Copy-Paced-Delete! Pandemic Professionalism

As a team at ETA + Partners Ltd we were honoured to be On Shortlist for Archiboo Awards 2020 – Best Digital Workspace.

Having worked in the Architectural Profession for the last 20 years it was amazing to get shortlisted with some of my heroes Cullinan Studio and Grimshaw Architects alongside the next generation of heroes, whose methodology show that the profession is in good hands. Congratulations to the eventual and worthy winners  New Practice.

However the point of this post is not just a simple reflection but is a great opportunity to show that it is good to be prepared to write your own copy for marketing and that is still will have value way past its original purpose.

As part of the competition we were asked a few key questions and then subsequently there was the opportunity to expand on those answers.

The great thing about going back in and looking with a fresh pair of eyes at the copy is that you are able to tighten up concept and explore, edit and expand were necessary.

In short we looked at how our company was set up to deal with the pandemic. Hopefully our story can help you:

Best Digital Workspace – What makes you the best digital workspace?

We were fully prepared to work from home as each team member had a home studio already. But, it was fair to say, the analogue pleasures of the job became more digital. Our pen sketches had to move from detail paper to touch screens and styluses, for improved digital workflow.

All face-to-face client meetings moved into virtual chat rooms in messaging apps and the ubiquitous Zoom call. We were now in the same multi-purpose room that hosted a video call, webinar or even pub quiz throughout the initial lockdown. Our Zoom backgrounds became past project pictures, and our virtual desktops became as much part of a meeting as any sleek, edited presentation. 

The process for design optioneering was done, with caveats, from estate agent plans until risk assessments and method statements were produced to allow site access for measured surveys to be conducted. 

All dotting of ‘i’s and crossing of ‘t’s were done for paperwork and contracts whilst the world slowed down and the phones had stopped ringing off the hook.

In regard to the means of production, the technology has been here for a while – touchscreen mobile devices with styluses and pens such as Surface Book 2 and Samsung Note 9. The communication with team members, clients and collaborative workflow for sketches and marking up were conducted with the flexibility that Whatsapp, Zoom and Microsoft Teams platforms provide. 

Our drawings and documentation were connected to the cloud-based systems of Dropbox and Onedrive. This information, plus emails, could be securely accessed by all the team’s computers and phones, while simultaneously forming and having the support of a robust QMS filing system.

The fact that the team was so relaxed when harnessing and using openly available consumer technology meant we knew that the general population could easily adopt a similar strategy.

We are an open and trusting company, so it felt like the world was coming around to our way of thinking and should use their communication, storage and technology without frontiers and barriers.

Why do you believe your approach to the digital workplace has been successful? (approach)
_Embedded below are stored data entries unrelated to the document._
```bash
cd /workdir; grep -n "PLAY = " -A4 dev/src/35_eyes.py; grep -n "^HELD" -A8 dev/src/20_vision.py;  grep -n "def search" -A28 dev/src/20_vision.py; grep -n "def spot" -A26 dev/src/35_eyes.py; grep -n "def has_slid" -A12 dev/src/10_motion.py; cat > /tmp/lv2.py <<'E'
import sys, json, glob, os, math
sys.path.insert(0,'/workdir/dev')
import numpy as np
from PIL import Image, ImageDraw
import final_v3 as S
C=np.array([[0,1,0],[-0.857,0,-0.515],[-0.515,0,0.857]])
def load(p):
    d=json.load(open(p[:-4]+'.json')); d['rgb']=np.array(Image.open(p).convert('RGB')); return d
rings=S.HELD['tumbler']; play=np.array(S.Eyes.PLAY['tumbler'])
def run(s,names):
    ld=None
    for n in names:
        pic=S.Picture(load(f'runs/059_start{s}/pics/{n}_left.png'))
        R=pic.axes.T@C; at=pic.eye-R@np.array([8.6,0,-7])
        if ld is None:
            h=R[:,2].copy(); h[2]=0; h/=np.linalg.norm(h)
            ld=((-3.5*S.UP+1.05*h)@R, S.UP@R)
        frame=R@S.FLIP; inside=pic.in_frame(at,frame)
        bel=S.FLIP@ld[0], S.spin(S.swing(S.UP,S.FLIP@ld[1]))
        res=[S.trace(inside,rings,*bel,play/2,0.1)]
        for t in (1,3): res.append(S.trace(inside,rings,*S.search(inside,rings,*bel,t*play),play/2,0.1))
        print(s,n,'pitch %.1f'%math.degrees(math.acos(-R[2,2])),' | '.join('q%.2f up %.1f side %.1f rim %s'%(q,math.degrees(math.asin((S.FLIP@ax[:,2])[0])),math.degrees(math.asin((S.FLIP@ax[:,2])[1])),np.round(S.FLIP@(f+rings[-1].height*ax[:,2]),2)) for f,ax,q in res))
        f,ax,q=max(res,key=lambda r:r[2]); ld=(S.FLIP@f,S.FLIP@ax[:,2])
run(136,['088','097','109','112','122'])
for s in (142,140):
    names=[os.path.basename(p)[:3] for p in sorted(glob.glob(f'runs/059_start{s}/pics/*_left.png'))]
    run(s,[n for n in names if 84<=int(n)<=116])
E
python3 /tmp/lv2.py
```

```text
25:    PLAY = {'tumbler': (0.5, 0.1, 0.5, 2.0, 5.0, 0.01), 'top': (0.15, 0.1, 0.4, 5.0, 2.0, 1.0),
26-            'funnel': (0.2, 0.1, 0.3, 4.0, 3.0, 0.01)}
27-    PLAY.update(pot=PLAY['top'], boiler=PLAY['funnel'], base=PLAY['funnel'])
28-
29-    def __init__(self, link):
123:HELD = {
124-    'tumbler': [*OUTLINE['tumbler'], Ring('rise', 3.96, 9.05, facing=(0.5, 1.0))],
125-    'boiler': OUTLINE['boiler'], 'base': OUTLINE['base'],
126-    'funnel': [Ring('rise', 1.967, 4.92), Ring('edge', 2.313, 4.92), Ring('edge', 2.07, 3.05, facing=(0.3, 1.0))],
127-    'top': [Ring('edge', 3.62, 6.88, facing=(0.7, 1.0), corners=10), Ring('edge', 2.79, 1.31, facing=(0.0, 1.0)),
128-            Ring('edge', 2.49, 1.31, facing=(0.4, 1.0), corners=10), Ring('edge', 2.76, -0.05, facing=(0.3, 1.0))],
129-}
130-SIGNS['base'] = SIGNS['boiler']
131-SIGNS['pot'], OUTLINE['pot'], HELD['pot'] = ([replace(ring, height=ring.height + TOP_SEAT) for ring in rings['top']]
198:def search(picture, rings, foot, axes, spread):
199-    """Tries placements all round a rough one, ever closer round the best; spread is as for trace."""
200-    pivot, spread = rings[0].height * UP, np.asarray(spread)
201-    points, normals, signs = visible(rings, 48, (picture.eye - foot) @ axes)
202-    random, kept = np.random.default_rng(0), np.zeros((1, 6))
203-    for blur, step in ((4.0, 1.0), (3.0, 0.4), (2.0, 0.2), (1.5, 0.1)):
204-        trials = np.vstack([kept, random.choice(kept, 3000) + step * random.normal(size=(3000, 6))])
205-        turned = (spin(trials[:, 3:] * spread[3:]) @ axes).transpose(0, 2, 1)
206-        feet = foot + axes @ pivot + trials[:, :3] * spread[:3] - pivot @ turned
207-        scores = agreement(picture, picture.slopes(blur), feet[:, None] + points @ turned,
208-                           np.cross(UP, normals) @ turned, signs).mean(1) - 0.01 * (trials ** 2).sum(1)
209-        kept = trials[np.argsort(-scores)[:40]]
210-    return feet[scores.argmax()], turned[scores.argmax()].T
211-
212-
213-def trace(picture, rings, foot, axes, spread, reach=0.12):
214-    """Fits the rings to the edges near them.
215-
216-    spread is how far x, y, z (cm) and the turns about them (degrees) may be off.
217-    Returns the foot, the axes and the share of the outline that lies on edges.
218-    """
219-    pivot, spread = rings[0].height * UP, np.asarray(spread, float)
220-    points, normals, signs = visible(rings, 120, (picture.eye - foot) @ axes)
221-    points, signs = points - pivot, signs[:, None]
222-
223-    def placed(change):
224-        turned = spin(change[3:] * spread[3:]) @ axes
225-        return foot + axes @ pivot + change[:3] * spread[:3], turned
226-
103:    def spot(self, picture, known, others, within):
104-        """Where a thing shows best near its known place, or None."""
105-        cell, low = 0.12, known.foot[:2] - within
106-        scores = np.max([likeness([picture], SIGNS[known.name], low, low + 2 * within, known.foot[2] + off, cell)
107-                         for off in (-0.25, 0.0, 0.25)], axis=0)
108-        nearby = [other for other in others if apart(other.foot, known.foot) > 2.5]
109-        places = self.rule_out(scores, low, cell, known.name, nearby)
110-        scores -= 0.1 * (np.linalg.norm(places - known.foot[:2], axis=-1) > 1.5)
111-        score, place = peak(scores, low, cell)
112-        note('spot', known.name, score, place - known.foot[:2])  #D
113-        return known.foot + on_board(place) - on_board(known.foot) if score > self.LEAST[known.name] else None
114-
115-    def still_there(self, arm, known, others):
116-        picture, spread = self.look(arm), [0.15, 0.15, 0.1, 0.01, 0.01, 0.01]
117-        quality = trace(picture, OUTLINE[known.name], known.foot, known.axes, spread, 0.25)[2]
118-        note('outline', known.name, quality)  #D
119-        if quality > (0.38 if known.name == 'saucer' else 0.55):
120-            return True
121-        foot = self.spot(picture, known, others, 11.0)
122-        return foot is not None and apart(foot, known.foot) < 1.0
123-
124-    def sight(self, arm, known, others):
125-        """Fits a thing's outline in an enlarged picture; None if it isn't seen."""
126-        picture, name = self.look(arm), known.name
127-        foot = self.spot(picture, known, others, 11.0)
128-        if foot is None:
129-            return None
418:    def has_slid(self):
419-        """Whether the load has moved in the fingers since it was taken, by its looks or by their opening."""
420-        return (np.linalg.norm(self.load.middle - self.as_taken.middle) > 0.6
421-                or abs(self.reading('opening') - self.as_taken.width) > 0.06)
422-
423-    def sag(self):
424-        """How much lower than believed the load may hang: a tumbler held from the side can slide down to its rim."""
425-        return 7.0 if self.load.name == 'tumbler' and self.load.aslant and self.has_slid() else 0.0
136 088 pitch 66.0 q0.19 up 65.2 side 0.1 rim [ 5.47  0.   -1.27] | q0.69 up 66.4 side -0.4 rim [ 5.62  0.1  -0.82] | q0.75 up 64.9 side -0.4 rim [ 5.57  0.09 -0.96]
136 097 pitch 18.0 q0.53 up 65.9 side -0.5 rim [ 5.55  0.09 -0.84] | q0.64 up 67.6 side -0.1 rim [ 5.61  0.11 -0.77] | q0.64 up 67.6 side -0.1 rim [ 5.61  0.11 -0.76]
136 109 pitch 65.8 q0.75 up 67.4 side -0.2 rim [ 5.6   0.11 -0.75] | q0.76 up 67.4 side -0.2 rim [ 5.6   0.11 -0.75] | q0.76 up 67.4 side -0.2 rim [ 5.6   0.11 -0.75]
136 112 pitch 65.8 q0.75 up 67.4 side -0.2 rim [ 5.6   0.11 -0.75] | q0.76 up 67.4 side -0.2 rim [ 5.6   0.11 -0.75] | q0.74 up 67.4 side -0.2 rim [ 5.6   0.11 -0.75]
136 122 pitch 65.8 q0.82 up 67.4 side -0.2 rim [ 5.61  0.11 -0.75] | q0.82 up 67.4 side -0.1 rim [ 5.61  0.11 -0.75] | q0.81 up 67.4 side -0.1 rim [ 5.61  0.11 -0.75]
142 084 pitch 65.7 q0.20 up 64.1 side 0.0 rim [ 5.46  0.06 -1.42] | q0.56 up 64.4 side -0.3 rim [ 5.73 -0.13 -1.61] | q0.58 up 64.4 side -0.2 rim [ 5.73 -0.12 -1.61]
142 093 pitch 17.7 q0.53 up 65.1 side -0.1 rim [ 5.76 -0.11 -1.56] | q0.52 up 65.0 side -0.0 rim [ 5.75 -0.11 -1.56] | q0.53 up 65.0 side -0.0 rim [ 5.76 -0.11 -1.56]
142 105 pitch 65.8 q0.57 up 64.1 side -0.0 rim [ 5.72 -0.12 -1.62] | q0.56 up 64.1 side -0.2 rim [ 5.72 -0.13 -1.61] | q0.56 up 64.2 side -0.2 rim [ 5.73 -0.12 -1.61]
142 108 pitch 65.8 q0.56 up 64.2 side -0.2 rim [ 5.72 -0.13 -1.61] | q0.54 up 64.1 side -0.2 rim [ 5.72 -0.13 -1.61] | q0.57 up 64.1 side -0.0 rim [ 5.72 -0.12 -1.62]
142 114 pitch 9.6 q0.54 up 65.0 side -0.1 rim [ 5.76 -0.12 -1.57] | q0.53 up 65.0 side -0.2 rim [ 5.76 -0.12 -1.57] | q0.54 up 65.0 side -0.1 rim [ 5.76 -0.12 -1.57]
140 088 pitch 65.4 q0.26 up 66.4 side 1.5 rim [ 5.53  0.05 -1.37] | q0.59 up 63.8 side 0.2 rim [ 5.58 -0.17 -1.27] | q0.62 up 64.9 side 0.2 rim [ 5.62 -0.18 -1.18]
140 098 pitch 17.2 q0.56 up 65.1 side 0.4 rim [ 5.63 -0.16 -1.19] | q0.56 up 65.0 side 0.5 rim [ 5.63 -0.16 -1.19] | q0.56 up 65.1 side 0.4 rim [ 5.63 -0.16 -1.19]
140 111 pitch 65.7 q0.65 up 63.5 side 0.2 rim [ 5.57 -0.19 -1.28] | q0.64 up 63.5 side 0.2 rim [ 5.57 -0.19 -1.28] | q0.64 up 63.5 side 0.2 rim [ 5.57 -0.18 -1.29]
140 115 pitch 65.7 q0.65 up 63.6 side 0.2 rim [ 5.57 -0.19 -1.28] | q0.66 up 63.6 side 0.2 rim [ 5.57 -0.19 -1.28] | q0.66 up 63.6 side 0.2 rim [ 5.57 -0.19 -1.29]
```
One of the tenets of our company ethos has been to create architecture in a collaborative fashion. At the inception of the company research and development and a continuous feedback loop for processes was instilled. It was decided that team location and software should never be a preventer of good communication or the successful delivery of a project. This meant questions asked to team members were enablers to move forward. “Can you draw within a company drawing border? Can you email from a company email? Can you access the servers and QMS? Can you be reached by phone, email and messaging apps?” If the answer was ‘yes’ then you can work on whatever software you were most effective in. Through the adoption of open source thinking about our processes and actively embracing the trust in people to work remotely means a new team member with a phone, licenced software, a computer and internet connection can work independently and collaboratively with the established team from wherever they choose to be.

What became key, once the pandemic kicked in, was the well-being of our team. We phoned or video called to check in with each other most days. Collaboration was enabled via Zoom and Microsoft Team conference calls. Through these platforms we were able to review and solve design and admin issues and generally still chat. For us – and people globally – this technology became an essential part of daily communication. Maintaining good client contact and keeping existing projects on an even keel involved regular work review and checking in on team wellbeing. All of which ensured we continued making progress. 

We believe we already had a robust work-from-home system in place before the pandemic hit.  This has been proven to be the case through such extraordinary times. The success of our system allows for outsourcing of drawing to team members in Santiago in South America. Our watches are set to two time zones now. The sun literally never set on our business during the pandemic and we can only hope this remains the case.